I love my parents, I don’t think I could have gotten a better set if I had had a year to pick them out. It doesn’t alter the fact that I think they are wrong. And I say that with all the respect that a Godless heathen can muster.

I’m reminded of the verse in Job, where God says “Where were you when I laid the foundation of the Earth? Tell Me, if you have understanding.”

To me that’s a commandment from on high, saying “You weren’t there, you don’t know, so STFU about it already.”

I have an idea that once we are at that place where we have those answers, they won’t really matter all that much anymore.

But getting back to the subject on hand, I don’t have a problem reconciling religion with science. One must actually credit religion with advancing the cause of science if one is to be completely honest with oneself. The best colleges and universities have historically been sponsored by the Church, and in fact many of the first scientists were monks.
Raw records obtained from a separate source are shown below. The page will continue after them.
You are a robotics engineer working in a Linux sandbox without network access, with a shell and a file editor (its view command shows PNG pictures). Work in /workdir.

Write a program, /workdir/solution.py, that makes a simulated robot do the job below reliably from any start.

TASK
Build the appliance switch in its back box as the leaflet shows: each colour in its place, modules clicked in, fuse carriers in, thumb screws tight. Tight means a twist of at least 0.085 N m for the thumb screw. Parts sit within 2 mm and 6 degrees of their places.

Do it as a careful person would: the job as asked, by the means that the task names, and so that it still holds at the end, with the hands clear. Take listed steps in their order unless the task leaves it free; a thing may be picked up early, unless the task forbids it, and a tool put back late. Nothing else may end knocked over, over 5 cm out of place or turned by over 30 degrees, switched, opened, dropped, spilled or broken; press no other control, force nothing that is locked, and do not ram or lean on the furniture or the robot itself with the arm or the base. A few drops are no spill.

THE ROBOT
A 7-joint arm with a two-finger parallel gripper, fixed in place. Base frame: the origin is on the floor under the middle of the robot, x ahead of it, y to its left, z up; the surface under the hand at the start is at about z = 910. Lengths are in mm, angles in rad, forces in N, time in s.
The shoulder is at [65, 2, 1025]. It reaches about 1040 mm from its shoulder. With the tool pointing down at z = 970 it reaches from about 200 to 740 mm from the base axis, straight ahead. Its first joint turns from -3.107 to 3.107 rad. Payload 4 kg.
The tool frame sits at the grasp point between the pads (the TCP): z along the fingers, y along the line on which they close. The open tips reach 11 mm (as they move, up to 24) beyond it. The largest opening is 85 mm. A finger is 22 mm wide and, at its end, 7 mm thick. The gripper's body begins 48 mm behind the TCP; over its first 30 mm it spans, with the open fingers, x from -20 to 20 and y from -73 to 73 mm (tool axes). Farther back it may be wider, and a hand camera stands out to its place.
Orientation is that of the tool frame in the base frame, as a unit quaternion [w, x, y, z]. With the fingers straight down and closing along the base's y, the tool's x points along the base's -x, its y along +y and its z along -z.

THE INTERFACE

Then politics got involved, and things went completely to Hell from there, if you will pardon the expression. The Church found itself at the beginning of a rise to power, and political considerations soon overrode religious ones. After that the Church began setting itself up as the absolute moral authority on the face of the Earth.

Of course any true scientist will tell you that part of science is formulating theory and then proving it right or wrong. The problem is that when you set yourself up as the absolute moral authority, you have to be right all the time. If you aren’t, people will begin to doubt.

And as any theologian will tell you, doubt is bad for the faith.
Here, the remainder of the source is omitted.